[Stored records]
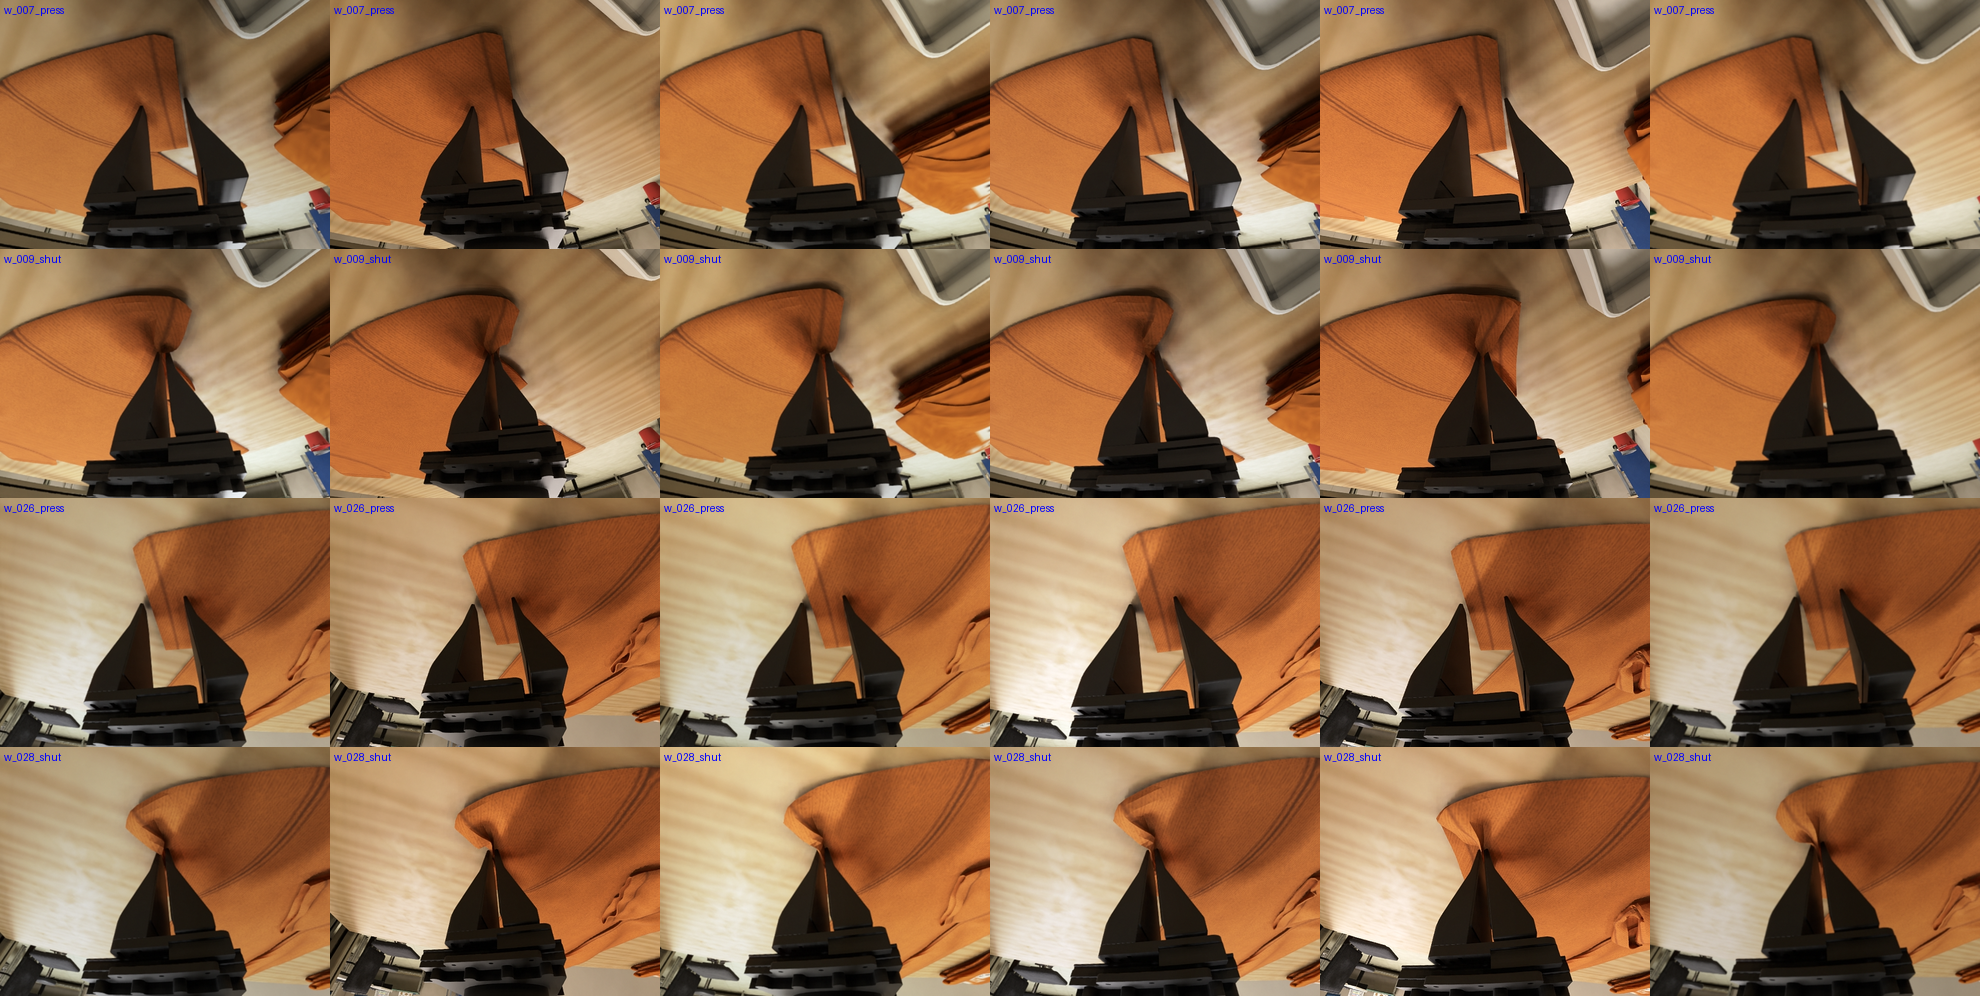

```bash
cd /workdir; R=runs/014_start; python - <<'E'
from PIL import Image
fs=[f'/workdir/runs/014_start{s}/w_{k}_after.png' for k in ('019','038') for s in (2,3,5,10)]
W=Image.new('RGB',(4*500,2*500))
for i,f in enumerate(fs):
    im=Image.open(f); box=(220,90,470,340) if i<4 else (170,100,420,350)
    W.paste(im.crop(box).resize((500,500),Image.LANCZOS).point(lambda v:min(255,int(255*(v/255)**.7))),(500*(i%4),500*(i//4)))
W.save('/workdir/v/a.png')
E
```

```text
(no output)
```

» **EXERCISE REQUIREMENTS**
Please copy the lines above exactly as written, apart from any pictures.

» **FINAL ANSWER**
```bash
cd /workdir; R=runs/014_start; python - <<'E'
from PIL import Image
fs=[f'/workdir/runs/014_start{s}/w_{k}_after.png' for k in ('019','038') for s in (2,3,5,10)]
W=Image.new('RGB',(4*500,2*500))
for i,f in enumerate(fs):
    im=Image.open(f); box=(220,90,470,340) if i<4 else (170,100,420,350)
    W.paste(im.crop(box).resize((500,500),Image.LANCZOS).point(lambda v:min(255,int(255*(v/255)**.7))),(500*(i%4),500*(i//4)))
W.save('/workdir/v/a.png')
E
```

```text
(no output)
```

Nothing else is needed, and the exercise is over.